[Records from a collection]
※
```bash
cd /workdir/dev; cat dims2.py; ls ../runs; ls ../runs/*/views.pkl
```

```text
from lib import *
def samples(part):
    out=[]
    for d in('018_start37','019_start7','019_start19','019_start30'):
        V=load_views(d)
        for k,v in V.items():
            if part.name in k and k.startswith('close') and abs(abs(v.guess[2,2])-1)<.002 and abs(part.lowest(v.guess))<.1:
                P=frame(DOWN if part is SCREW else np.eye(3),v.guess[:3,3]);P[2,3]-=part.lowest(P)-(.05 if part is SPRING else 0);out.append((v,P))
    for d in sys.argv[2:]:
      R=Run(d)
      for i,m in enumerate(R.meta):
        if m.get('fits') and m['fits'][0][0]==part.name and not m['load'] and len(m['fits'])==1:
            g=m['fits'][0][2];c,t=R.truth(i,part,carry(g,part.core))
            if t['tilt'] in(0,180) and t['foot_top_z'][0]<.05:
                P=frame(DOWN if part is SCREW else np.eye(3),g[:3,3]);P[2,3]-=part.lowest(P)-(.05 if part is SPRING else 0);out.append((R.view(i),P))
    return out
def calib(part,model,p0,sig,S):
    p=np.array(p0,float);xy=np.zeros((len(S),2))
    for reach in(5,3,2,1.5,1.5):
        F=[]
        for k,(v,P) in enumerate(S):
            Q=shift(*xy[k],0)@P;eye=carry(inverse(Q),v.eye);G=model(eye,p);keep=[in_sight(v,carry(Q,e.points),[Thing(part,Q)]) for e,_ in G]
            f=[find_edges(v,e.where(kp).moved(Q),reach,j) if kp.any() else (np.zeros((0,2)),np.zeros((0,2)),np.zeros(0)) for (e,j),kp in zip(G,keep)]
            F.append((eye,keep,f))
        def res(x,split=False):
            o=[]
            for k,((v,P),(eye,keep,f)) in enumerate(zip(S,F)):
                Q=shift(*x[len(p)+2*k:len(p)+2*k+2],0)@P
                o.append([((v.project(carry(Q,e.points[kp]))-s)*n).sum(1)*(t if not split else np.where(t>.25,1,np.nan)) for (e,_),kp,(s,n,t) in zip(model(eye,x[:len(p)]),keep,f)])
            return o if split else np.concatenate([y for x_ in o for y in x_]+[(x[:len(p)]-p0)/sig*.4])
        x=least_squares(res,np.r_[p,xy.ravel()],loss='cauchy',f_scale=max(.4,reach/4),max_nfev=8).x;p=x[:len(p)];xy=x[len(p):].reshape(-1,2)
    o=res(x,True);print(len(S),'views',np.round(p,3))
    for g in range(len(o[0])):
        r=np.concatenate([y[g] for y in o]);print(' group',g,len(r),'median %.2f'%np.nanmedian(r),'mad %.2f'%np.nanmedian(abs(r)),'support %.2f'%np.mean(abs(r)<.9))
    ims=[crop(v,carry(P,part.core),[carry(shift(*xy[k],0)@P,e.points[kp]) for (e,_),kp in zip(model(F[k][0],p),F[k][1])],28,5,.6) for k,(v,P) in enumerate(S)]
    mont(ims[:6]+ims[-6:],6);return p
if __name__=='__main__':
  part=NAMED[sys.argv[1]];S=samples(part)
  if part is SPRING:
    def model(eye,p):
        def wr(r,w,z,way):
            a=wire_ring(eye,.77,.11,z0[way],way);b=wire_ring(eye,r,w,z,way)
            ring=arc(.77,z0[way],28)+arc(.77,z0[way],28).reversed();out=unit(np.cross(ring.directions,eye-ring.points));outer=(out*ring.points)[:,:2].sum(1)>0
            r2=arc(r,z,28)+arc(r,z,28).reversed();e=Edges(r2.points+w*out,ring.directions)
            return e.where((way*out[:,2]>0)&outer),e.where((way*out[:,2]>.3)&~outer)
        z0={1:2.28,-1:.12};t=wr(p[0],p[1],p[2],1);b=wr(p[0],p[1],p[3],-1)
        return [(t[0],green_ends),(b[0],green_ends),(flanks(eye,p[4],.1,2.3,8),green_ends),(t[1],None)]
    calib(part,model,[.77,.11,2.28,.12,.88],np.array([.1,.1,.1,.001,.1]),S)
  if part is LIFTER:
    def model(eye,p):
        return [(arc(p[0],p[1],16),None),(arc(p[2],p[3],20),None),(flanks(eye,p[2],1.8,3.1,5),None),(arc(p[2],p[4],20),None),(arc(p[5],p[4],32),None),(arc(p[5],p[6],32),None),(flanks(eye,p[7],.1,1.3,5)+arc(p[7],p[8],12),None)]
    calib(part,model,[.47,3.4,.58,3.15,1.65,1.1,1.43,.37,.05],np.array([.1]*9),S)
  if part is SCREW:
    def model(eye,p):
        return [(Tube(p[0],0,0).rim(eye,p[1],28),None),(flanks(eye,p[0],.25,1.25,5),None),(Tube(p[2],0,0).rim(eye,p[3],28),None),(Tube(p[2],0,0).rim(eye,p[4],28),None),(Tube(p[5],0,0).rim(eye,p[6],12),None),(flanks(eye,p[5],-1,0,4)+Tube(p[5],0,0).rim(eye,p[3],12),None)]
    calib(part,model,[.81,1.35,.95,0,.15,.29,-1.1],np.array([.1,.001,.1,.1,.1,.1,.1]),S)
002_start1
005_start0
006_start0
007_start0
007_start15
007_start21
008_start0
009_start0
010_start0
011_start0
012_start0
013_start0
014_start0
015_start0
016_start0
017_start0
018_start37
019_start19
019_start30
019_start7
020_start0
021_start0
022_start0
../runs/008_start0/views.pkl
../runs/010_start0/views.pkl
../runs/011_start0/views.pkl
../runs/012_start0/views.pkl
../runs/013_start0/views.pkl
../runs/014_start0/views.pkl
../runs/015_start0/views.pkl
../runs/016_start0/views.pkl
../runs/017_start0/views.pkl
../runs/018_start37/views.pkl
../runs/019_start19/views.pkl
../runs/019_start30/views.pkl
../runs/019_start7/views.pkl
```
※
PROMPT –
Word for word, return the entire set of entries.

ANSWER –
```bash
cd /workdir/dev; cat dims2.py; ls ../runs; ls ../runs/*/views.pkl
```

```text
from lib import *
def samples(part):
    out=[]
    for d in('018_start37','019_start7','019_start19','019_start30'):
        V=load_views(d)
        for k,v in V.items():
            if part.name in k and k.startswith('close') and abs(abs(v.guess[2,2])-1)<.002 and abs(part.lowest(v.guess))<.1:
                P=frame(DOWN if part is SCREW else np.eye(3),v.guess[:3,3]);P[2,3]-=part.lowest(P)-(.05 if part is SPRING else 0);out.append((v,P))
    for d in sys.argv[2:]:
      R=Run(d)
      for i,m in enumerate(R.meta):
        if m.get('fits') and m['fits'][0][0]==part.name and not m['load'] and len(m['fits'])==1:
            g=m['fits'][0][2];c,t=R.truth(i,part,carry(g,part.core))
            if t['tilt'] in(0,180) and t['foot_top_z'][0]<.05:
                P=frame(DOWN if part is SCREW else np.eye(3),g[:3,3]);P[2,3]-=part.lowest(P)-(.05 if part is SPRING else 0);out.append((R.view(i),P))
    return out
def calib(part,model,p0,sig,S):
    p=np.array(p0,float);xy=np.zeros((len(S),2))
    for reach in(5,3,2,1.5,1.5):
        F=[]
        for k,(v,P) in enumerate(S):
            Q=shift(*xy[k],0)@P;eye=carry(inverse(Q),v.eye);G=model(eye,p);keep=[in_sight(v,carry(Q,e.points),[Thing(part,Q)]) for e,_ in G]
            f=[find_edges(v,e.where(kp).moved(Q),reach,j) if kp.any() else (np.zeros((0,2)),np.zeros((0,2)),np.zeros(0)) for (e,j),kp in zip(G,keep)]
            F.append((eye,keep,f))
        def res(x,split=False):
            o=[]
            for k,((v,P),(eye,keep,f)) in enumerate(zip(S,F)):
                Q=shift(*x[len(p)+2*k:len(p)+2*k+2],0)@P
                o.append([((v.project(carry(Q,e.points[kp]))-s)*n).sum(1)*(t if not split else np.where(t>.25,1,np.nan)) for (e,_),kp,(s,n,t) in zip(model(eye,x[:len(p)]),keep,f)])
            return o if split else np.concatenate([y for x_ in o for y in x_]+[(x[:len(p)]-p0)/sig*.4])
        x=least_squares(res,np.r_[p,xy.ravel()],loss='cauchy',f_scale=max(.4,reach/4),max_nfev=8).x;p=x[:len(p)];xy=x[len(p):].reshape(-1,2)
    o=res(x,True);print(len(S),'views',np.round(p,3))
    for g in range(len(o[0])):
        r=np.concatenate([y[g] for y in o]);print(' group',g,len(r),'median %.2f'%np.nanmedian(r),'mad %.2f'%np.nanmedian(abs(r)),'support %.2f'%np.mean(abs(r)<.9))
    ims=[crop(v,carry(P,part.core),[carry(shift(*xy[k],0)@P,e.points[kp]) for (e,_),kp in zip(model(F[k][0],p),F[k][1])],28,5,.6) for k,(v,P) in enumerate(S)]
    mont(ims[:6]+ims[-6:],6);return p
if __name__=='__main__':
  part=NAMED[sys.argv[1]];S=samples(part)
  if part is SPRING:
    def model(eye,p):
        def wr(r,w,z,way):
            a=wire_ring(eye,.77,.11,z0[way],way);b=wire_ring(eye,r,w,z,way)
            ring=arc(.77,z0[way],28)+arc(.77,z0[way],28).reversed();out=unit(np.cross(ring.directions,eye-ring.points));outer=(out*ring.points)[:,:2].sum(1)>0
            r2=arc(r,z,28)+arc(r,z,28).reversed();e=Edges(r2.points+w*out,ring.directions)
            return e.where((way*out[:,2]>0)&outer),e.where((way*out[:,2]>.3)&~outer)
        z0={1:2.28,-1:.12};t=wr(p[0],p[1],p[2],1);b=wr(p[0],p[1],p[3],-1)
        return [(t[0],green_ends),(b[0],green_ends),(flanks(eye,p[4],.1,2.3,8),green_ends),(t[1],None)]
    calib(part,model,[.77,.11,2.28,.12,.88],np.array([.1,.1,.1,.001,.1]),S)
  if part is LIFTER:
    def model(eye,p):
        return [(arc(p[0],p[1],16),None),(arc(p[2],p[3],20),None),(flanks(eye,p[2],1.8,3.1,5),None),(arc(p[2],p[4],20),None),(arc(p[5],p[4],32),None),(arc(p[5],p[6],32),None),(flanks(eye,p[7],.1,1.3,5)+arc(p[7],p[8],12),None)]
    calib(part,model,[.47,3.4,.58,3.15,1.65,1.1,1.43,.37,.05],np.array([.1]*9),S)
  if part is SCREW:
    def model(eye,p):
        return [(Tube(p[0],0,0).rim(eye,p[1],28),None),(flanks(eye,p[0],.25,1.25,5),None),(Tube(p[2],0,0).rim(eye,p[3],28),None),(Tube(p[2],0,0).rim(eye,p[4],28),None),(Tube(p[5],0,0).rim(eye,p[6],12),None),(flanks(eye,p[5],-1,0,4)+Tube(p[5],0,0).rim(eye,p[3],12),None)]
    calib(part,model,[.81,1.35,.95,0,.15,.29,-1.1],np.array([.1,.001,.1,.1,.1,.1,.1]),S)
002_start1
005_start0
006_start0
007_start0
007_start15
007_start21
008_start0
009_start0
010_start0
011_start0
012_start0
013_start0
014_start0
015_start0
016_start0
017_start0
018_start37
019_start19
019_start30
019_start7
020_start0
021_start0
022_start0
../runs/008_start0/views.pkl
../runs/010_start0/views.pkl
../runs/011_start0/views.pkl
../runs/012_start0/views.pkl
../runs/013_start0/views.pkl
../runs/014_start0/views.pkl
../runs/015_start0/views.pkl
../runs/016_start0/views.pkl
../runs/017_start0/views.pkl
../runs/018_start37/views.pkl
../runs/019_start19/views.pkl
../runs/019_start30/views.pkl
../runs/019_start7/views.pkl
```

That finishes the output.